Gérer la densité humaine et éviter les mouvements de panique

Le coût de la sécurisation n’est pas le seul paramètre qui a engendré la réduction des fan-zones en 2018. En effet, en raison de la menace terroriste, le Ministère de l’Intérieur a indiqué aux municipalités que ces dernières ne pourraient en aucun cas être organisées sur un espace public ouvert. Les retransmissions pouvaient néanmoins être envisagées sous réserve qu’elles « aient lieu dans des espaces clos ou strictement délimités » (stades, salles omnisports, etc.) avec un accès strictement contrôlé « par un dispositif de sécurité à la charge de l’organisateur » et avec l’aval des Préfets compétents. Cette annonce officielle faite deux semaines avant le début du Mondial 2018 n’a laissé que peu de temps aux communes volontaires pour s’organiser et faire sponsoriser leurs fan-zones.

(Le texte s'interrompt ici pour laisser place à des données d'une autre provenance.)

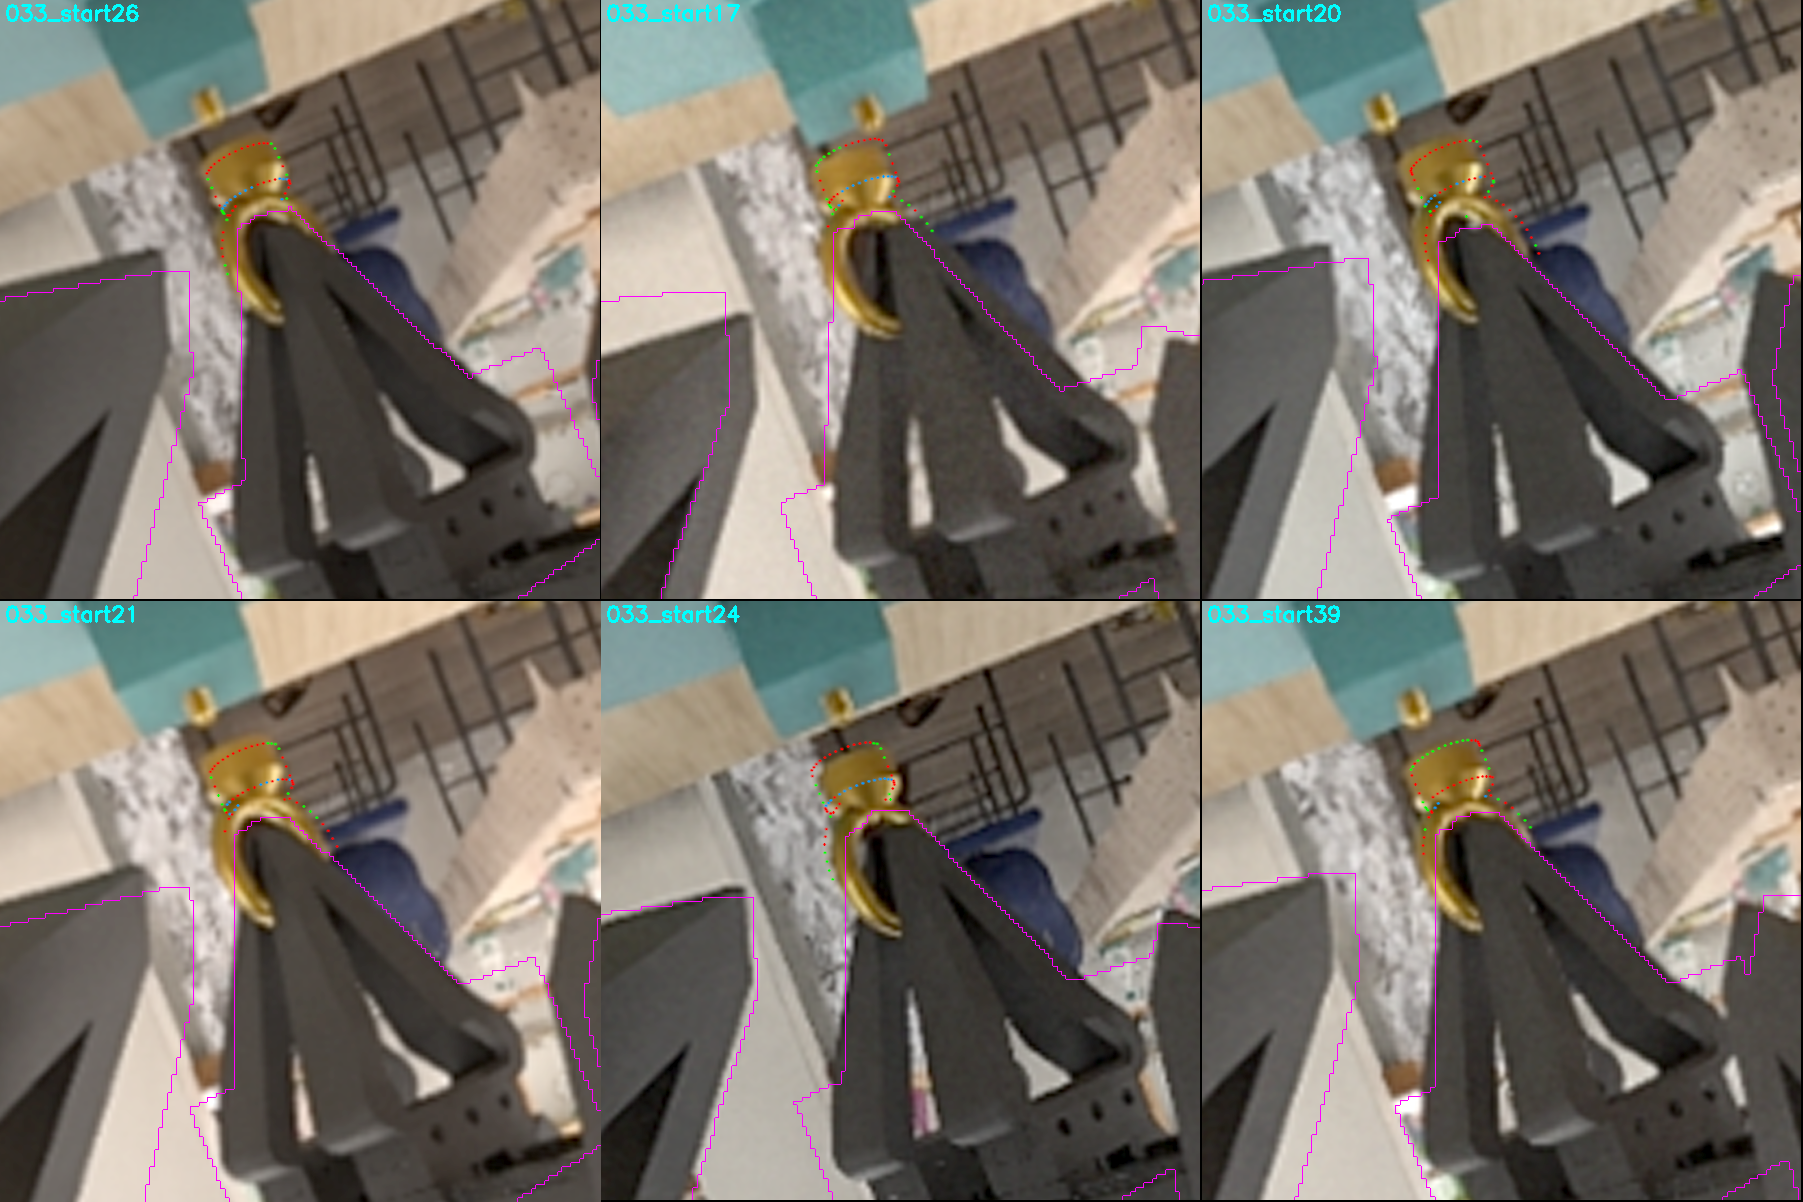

Cette décision rappelle que la densité humaine d’une fan-zone est le premier paramètre à prendre en compte pour en assurer la sécurisation. Cela est d’autant plus important que tout mouvement de foule peut, à lui seul, causer des dégâts, voire être meurtrier. À titre d’exemple, deux jours après le traumatisme des attentats du 13 novembre 2015, l’éclatement d’une ampoule halogène, similaire à une détonation, avait créé un mouvement de panique Place de la République à Paris, et engendré bousculades, piétinements et blessures. Un mouvement de panique est précisément ce que redoute l’organisateur d’une fan-zone qui doit parvenir à canaliser la peur tout en fluidifiant l’évacuation.

La densité humaine d’une fan-zone est le premier paramètre à prendre en compte pour en assurer la sécurisation. Cela est d’autant plus important que tout mouvement de foule peut, à lui seul, causer des dégâts, voire être meurtrier.

Afin de limiter ce risque, il existe un ratio surface/nombre de supporters. Ainsi, pendant l’Euro 2016, la fan-zone du Champ de Mars à Paris, occupait 130.000 m² (équivalent à 30 terrains de football) mais ne pouvait accueillir que 92.000 supporters. Ce type de restriction peut d’ailleurs créer des frustrations et engendrer des incidents qui doivent être anticipés et gérés aux entrées par les services de sécurité privée. Des incidents de ce type ont d’ailleurs émaillé cette même fan-zone le 15 juillet 2018.

Anticiper les Jeux Olympiques de Paris

La sécurisation des fan-zones est un sujet d’autant plus crucial pour la France que Paris est la prochaine ville hôte des Jeux Olympiques de 2024. Un événement d’une ampleur considérable qui amènera dans la capitale, de nombreuses personnes : délégations du monde entier, sportifs, touristes, supporters. L’enjeu sera alors d’assurer la sécurité de tous, sur les lieux des épreuves sportives mais aussi dans les espaces de retransmission publics, voire jusque sur les lieux d’hébergement.

Le 7 juillet 2005, au lendemain de l’annonce de l’attribution des JO 2012 à la ville de Londres, quatre kamikazes s’étaient fait exploser dans les transports en commun (métros et bus), tuant 52 personnes et en blessant environ 700 autres. Quatre autres tentatives d’attentat à l’explosif avaient eu lieu le 21 juillet 2005 mais seuls les détonateurs avaient fonctionné. Ces événements avaient eu pour conséquence de faire passer le budget prévisionnel alloué à la sécurisation des Jeux londoniens de 250 M€ à 1,16 Md€, incluant les hôtels et les fan-zones.

Si le budget de la sécurisation des Jeux parisiens de 2024 n’a pas encore été officiellement annoncé, il y a fort à parier que les acteurs de la sécurité privée seront nécessairement sollicités, tant pour la sécurisation des stades que pour celle des fan- zones. D’ici là, le législateur aura, normalement, défini les conditions de formation et d’emploi des Agents de Surveillance Renforcée armés qui disposeront alors de moyens potentiellement plus dissuasifs.